Второй раз Гизбрехт заговорил с ним только при подходе к станции. Он решил не ходить к поезду. Как объяснил Рихарду, не потому что боится попасть под подозрение русским, сопровождая его, а потому, что с Леной на станции был капитан, которому Пауль хорошо знаком.
— Зайдите на станцию с другой стороны. Видите там руины угольного хранилища? Лучше с той стороны. Русские обычно стоят у бывшего здания станции. У хранилища они бывают только при обходе. Убедитесь, что их нет поблизости и просто смешайтесь с толпой. Иначе они вас возьмут, и тогда определенно Сибирь. И не говорите, что не боитесь Сибири, майор. Все боятся Сибири…
— Если бы я боялся Сибири, меня бы здесь не было, — отрезал Рихард, не успев прикусить язык, чтобы не злить Гизбрехта. — Мне нечего терять, господин Гизбрехт.
Тот вдруг помрачнел лицом. В глазах мелькнуло что-то темное, лицо дрогнуло гримасой боли.
— Знаете, как мы называли в лагере тех, кто так говорил? «Мусульмане», живые мертвецы. Когда человеку нечего терять, он смиряется с судьбой и перестает жить. Таких часто отправляли на «селекцию», господин майор. Вам рассказать, что такое «селекция»?
А затем, без какой-либо паузы, Пауль продолжил, когда Рихард помотал головой отрицательно, не в силах сказать что-то в ответ. Потому что знал уже, что скрывалось за этим страшным лагерным термином.
— Человеку всегда нужно искать ради чего жить. Тогда можно перенести все. И вы сейчас лукавите — вам есть ради чего жить. Иначе почему вы здесь?

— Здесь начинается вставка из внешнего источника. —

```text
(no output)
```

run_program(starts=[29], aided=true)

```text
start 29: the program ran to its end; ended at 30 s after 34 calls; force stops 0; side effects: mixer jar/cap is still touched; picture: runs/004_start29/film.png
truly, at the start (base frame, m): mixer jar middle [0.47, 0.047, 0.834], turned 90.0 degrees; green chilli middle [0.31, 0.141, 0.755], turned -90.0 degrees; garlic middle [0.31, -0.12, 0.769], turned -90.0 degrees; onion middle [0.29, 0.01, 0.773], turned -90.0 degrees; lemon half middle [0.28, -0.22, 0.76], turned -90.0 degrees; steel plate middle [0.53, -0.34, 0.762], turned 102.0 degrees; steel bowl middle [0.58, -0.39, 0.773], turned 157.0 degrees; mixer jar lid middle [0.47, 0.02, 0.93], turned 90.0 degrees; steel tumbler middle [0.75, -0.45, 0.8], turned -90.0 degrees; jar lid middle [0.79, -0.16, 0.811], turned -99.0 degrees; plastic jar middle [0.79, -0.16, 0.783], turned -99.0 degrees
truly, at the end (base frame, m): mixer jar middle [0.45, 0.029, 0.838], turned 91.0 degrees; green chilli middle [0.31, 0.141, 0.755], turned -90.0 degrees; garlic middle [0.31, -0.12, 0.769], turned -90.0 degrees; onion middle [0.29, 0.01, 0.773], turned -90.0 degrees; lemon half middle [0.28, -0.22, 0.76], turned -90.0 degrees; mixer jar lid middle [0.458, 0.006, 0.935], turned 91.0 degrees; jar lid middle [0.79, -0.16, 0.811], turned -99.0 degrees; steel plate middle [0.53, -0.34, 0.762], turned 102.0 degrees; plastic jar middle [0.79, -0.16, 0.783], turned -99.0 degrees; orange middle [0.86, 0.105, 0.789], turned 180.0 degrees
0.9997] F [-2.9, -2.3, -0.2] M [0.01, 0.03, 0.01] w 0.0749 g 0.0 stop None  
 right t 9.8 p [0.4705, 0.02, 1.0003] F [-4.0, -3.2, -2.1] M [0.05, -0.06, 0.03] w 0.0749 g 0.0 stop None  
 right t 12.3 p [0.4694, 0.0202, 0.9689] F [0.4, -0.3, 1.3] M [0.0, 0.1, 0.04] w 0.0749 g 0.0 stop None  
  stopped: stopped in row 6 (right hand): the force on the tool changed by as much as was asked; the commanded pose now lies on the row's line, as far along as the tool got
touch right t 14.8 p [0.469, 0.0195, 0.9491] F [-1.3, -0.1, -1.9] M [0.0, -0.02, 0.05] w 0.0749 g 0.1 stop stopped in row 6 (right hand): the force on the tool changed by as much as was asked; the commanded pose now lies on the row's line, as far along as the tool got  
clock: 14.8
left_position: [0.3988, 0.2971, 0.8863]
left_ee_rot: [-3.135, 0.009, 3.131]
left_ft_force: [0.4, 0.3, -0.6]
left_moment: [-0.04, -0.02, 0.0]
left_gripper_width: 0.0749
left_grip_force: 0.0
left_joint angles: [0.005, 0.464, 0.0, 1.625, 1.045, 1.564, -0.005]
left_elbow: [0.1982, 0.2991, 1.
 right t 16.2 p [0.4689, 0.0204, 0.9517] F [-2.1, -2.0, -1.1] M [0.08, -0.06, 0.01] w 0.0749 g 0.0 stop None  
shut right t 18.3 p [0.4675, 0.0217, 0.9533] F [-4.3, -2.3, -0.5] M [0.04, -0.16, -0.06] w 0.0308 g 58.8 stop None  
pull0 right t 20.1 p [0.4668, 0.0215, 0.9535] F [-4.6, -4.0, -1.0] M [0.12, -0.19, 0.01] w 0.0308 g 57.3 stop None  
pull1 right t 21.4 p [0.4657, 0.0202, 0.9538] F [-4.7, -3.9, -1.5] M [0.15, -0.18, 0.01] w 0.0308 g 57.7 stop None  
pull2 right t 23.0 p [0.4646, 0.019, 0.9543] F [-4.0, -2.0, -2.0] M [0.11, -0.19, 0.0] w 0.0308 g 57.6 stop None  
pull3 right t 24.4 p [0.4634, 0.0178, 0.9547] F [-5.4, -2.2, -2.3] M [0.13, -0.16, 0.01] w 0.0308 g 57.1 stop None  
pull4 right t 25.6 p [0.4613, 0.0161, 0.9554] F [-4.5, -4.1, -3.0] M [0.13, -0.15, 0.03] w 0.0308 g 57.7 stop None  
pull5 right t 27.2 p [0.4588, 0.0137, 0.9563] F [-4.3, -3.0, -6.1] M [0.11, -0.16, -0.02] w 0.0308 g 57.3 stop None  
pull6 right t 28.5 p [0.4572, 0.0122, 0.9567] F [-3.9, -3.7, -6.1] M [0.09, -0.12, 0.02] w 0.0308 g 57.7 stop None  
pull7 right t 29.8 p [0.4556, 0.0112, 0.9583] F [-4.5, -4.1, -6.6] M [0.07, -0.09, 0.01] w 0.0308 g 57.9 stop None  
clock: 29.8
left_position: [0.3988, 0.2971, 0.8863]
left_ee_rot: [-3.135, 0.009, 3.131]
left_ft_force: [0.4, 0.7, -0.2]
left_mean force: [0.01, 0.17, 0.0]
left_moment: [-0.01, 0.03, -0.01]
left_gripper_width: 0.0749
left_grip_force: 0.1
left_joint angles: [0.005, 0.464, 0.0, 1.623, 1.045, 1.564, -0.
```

Рихарду было нечего дать в благодарность этому человеку, кроме наручных часов дяди Ханке, которыми он заменил свои именные наградные часы люфтваффе, отобранные как сувенир американцами. Валюта нового времени, от которой, впрочем, Гизбрехт зло отказался.
— Я делаю это только ради нее. От вас мне не нужно ничего. Оставьте себе! Пригодится, когда вас возьмут русские. Они любят наручные часы. Купите себе лишнюю пайку, когда будете подыхать в русском лагере! — бросил он со злой иронией сквозь зубы напоследок и, развернувшись, захромал прочь от станции.